David S. Rosettenstein, Choice of Law in International Child Support Obligations: Hague or Vague, and Does it Matter?- an American Perspective, International Journal of Law, Policy and the Family, Vol. 22, Issue 1, pp. 122-134, 2008.

This article explores, through American eyes, the choice of law rules associated with the child support aspects of the proposed Hague Convention on the International Recovery of Child Support and Other Forms of Family Maintenance. It considers the role these rules play in capturing the construct that is the family for the purposes of child support by implicitly determining who is an acceptable claimant and who is an appropriate obligor.
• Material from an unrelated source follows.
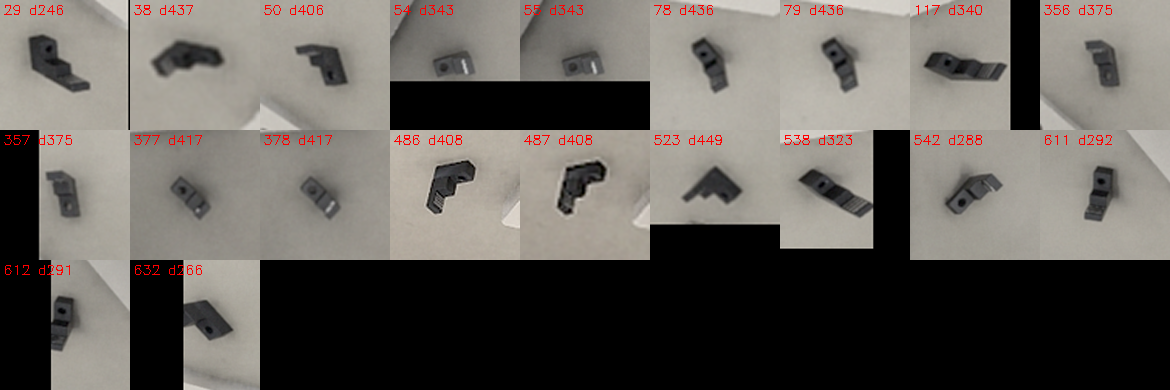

In addition, the rules determine which jurisdiction’s law will establish the amount of support and thus, implicitly, they determine which jurisdiction sets the standards for family performance . American constitutional law demands a connection between the individual to be burdened and the jurisdiction imposing that burden. The proposed rules seem designed to take this into account, but doing so requires the scheme to abandon a preference for relying on the law of the creditor’s habitual residence. American child support proceedings use pre-established guidelines to determine the amount of any child support award. These guidelines, which are premised on economic conditions in the individual states, are not suited to dealing with international disputes. The cases suggest that American courts are reluctant to abandon the efficiency of the guidelines in favor of detailed fact based analysis, even if the result is an inappropriate order - certainty comes at a price.